Other Responses to Fama perspective
Investment equation only captures financial
investment:
Investment in human capital does not show up in Fama’s
equation – e.g., government spending on education, job
training, etc.
Same for R&D.
These non-financial investments are important drivers of
future innovation (an important driver of growth).
Private enterprise often cannot afford to invest in projects with
high risk and extra-long-term payoffs:
Sustainable energy
Space exploration
Internet
Other Concerns—Interest Rates
Interest rates
Government debt may place upward pressure on
interest rates.
Effect depends on demand for capital.
When interest rates remain low in face of substantial
increases in government debt, signal is insufficient
private/corporate investment opportunities.
Government spending increases investment in
economy both directly (infrastructure) and indirectly
(consumption)
Important note: we want interest rates to increase—
monitors investment & rewards saving.
Other Concerns—Inflation
Inflation (also influences interest rates)
Will government debt drive down the value of the
dollar?
Effect depends on productivity of government
investment (including income support spending).
Productive investment generates economic
growth, and therefore growth in tax revenues.
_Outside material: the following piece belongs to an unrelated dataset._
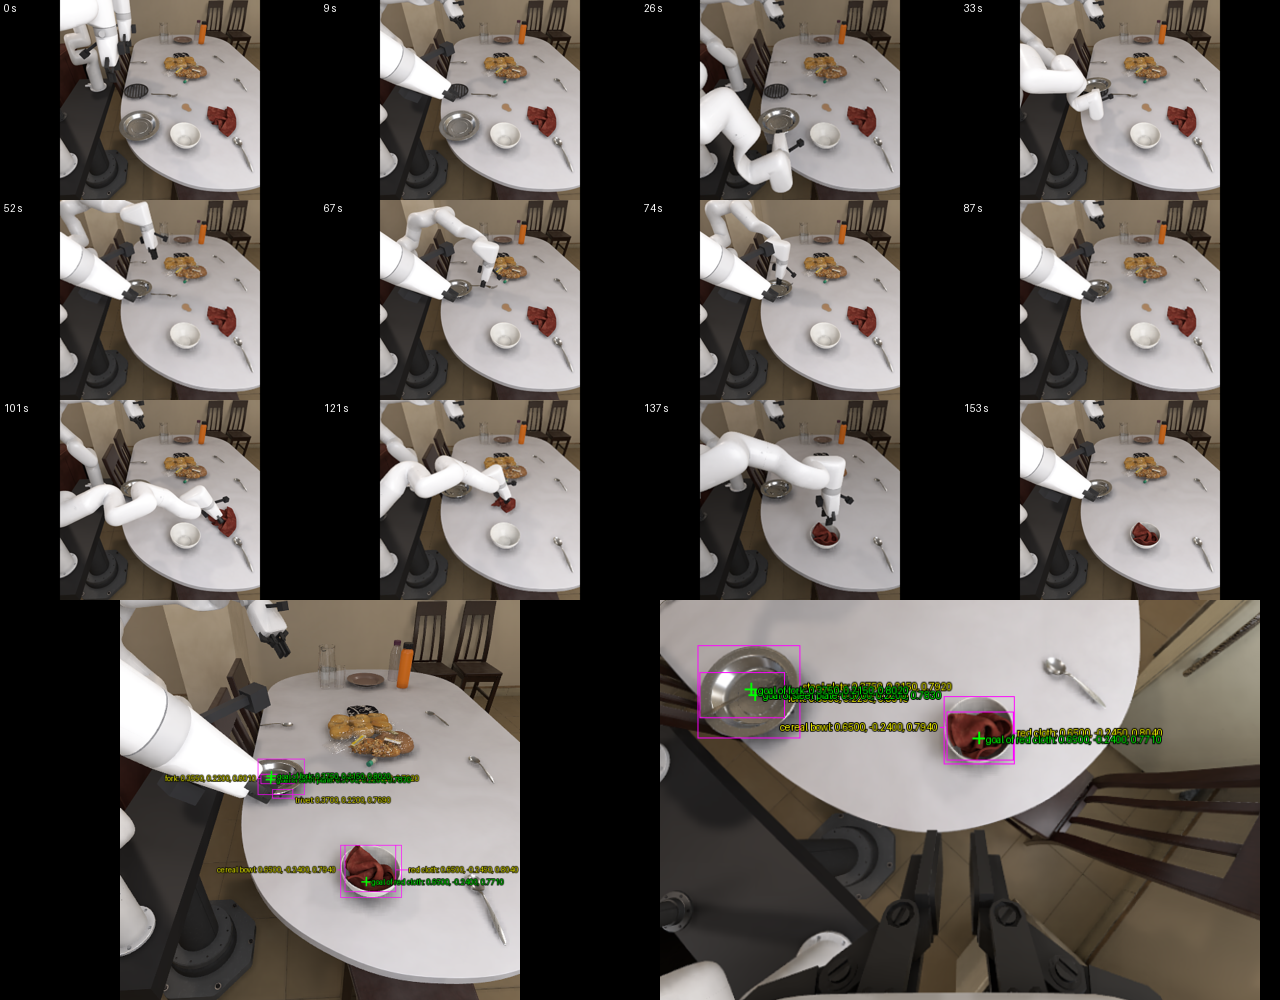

Increased revenues allow debt payment without
printing money.
Summary: Key points to consider in
evaluating economic policy
Proper policy decisions depend on economic conditions.
Unemployment represents wasting resources—i.e.,
insufficient investment & insufficient consumption, which
further reduces investment
Key point: the effects of policy changes depend on the
circumstances in which such changes are made.
Economy needs investment to grow. If private and
corporate investors are sidelined, the proper response of
government is to fill the void.
Current Environment
Unemployment remains too high.
Economy needs increased investment.
Private/corporate investment is heavily influenced by
consumption.
Current circumstances suggest economic problems are due to
shortfall in aggregate demand (insufficient consumption).
Thus, policy should focus on increasing demand.
In sum, we want UE to fall and interest rates to rise.
Current debate is whether this goal is best accomplished by
increasing or decreasing government spending (debt).
In my view, the Fama perspective is misguided in our current
circumstances (but that does not make him a bad person).